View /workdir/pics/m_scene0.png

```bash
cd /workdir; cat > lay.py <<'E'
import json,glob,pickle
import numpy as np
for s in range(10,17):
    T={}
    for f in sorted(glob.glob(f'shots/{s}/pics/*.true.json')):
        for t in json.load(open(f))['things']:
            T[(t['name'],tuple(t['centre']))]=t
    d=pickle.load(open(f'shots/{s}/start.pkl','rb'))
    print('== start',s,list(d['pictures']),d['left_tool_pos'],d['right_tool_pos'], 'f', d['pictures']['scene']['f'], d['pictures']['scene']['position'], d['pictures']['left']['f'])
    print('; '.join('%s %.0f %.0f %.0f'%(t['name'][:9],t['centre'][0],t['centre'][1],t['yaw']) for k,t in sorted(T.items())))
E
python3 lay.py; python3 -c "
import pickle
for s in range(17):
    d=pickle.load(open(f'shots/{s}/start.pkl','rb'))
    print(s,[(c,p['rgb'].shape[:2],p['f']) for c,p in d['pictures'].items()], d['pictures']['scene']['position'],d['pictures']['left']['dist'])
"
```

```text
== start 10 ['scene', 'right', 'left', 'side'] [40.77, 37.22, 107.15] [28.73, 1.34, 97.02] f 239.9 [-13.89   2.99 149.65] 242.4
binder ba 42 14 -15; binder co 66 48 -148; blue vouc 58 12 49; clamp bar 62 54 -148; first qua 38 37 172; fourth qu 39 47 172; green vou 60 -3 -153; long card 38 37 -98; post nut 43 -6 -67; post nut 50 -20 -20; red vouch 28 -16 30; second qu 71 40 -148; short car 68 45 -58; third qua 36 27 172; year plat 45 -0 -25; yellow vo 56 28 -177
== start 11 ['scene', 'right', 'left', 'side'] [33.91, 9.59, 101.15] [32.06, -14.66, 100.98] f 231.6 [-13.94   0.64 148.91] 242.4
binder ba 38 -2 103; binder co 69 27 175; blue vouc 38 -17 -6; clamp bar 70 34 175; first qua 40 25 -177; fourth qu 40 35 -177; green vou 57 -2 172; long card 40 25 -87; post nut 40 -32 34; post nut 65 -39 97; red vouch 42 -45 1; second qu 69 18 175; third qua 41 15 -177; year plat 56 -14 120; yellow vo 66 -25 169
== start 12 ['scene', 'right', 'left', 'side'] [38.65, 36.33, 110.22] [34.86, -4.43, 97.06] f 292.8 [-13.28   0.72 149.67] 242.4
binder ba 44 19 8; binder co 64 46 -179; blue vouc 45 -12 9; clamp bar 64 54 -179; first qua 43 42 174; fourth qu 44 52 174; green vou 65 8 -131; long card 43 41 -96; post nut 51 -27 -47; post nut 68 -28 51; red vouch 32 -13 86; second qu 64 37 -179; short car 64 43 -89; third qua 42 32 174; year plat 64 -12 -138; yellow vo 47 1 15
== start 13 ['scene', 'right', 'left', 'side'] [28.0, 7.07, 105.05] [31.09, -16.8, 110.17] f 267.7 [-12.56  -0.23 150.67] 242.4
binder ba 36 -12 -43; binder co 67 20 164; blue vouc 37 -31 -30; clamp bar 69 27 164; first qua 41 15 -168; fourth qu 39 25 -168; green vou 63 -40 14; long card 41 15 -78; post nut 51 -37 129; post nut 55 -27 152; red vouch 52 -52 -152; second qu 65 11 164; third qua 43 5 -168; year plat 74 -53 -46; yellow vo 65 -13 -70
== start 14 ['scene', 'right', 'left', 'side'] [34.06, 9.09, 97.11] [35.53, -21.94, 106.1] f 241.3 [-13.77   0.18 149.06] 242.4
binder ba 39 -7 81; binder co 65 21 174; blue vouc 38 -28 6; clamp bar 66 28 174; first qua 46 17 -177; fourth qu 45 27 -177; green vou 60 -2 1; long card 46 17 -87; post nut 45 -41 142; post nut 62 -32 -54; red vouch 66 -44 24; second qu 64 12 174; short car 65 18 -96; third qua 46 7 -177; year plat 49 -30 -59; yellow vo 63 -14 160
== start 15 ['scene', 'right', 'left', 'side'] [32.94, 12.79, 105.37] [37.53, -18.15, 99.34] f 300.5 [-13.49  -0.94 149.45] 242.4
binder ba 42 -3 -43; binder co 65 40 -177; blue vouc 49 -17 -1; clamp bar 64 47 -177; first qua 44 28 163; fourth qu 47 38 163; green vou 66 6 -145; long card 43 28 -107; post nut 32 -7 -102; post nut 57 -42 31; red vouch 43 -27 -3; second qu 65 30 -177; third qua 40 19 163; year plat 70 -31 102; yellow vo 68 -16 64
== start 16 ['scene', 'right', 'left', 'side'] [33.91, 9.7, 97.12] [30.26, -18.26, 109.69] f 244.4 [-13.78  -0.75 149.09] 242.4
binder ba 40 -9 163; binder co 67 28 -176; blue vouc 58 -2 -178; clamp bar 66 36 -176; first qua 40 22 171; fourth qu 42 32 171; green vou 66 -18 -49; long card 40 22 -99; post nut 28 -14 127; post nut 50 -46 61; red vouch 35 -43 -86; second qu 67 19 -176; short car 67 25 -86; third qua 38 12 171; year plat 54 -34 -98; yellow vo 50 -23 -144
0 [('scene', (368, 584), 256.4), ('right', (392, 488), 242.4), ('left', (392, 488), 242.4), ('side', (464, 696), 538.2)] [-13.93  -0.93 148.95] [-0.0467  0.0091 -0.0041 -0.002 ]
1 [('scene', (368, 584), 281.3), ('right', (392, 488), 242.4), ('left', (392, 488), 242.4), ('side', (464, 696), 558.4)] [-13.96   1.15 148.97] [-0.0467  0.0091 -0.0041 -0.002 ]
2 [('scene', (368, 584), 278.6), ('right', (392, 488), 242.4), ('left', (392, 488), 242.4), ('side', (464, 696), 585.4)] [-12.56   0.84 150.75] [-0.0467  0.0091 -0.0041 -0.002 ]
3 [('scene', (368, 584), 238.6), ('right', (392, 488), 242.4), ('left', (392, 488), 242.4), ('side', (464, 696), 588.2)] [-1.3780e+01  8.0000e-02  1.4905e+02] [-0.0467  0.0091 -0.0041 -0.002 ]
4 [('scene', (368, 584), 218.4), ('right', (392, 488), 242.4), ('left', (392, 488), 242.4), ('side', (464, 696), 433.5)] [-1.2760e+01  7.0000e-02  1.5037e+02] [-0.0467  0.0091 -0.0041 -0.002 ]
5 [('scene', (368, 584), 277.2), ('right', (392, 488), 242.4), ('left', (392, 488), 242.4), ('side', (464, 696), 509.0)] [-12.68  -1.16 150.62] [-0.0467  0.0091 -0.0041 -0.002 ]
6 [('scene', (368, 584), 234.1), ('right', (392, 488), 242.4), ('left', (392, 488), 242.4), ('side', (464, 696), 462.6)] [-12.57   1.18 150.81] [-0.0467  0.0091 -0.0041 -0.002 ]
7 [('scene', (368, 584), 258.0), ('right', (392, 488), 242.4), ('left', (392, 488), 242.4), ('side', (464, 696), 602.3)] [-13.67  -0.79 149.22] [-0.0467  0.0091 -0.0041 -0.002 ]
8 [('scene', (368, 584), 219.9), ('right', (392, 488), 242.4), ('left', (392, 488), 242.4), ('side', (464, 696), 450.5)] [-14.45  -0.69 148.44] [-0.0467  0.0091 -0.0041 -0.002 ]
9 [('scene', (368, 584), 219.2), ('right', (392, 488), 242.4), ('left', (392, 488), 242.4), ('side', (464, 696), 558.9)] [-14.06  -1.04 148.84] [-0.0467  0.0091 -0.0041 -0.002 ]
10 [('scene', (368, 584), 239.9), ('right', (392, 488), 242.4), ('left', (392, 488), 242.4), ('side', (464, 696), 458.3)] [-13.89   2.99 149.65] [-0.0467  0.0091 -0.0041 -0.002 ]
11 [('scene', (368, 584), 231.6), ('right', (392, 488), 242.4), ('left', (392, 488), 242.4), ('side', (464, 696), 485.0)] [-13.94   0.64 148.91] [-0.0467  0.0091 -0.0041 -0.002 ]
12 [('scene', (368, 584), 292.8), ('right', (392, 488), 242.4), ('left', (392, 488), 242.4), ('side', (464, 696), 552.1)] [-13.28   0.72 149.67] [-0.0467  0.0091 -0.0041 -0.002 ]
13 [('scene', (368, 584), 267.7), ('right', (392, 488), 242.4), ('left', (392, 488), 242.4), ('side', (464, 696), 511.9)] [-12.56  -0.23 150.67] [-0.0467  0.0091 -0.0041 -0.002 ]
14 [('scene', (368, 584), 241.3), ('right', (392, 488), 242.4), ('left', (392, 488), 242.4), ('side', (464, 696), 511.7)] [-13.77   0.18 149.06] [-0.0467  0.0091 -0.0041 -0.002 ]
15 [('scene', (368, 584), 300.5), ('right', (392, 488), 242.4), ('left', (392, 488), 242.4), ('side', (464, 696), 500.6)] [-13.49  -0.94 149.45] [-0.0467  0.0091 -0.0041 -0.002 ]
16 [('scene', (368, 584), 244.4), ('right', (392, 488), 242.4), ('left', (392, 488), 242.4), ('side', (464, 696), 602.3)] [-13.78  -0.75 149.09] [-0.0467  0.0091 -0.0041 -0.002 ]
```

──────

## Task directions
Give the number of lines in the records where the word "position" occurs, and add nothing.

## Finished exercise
2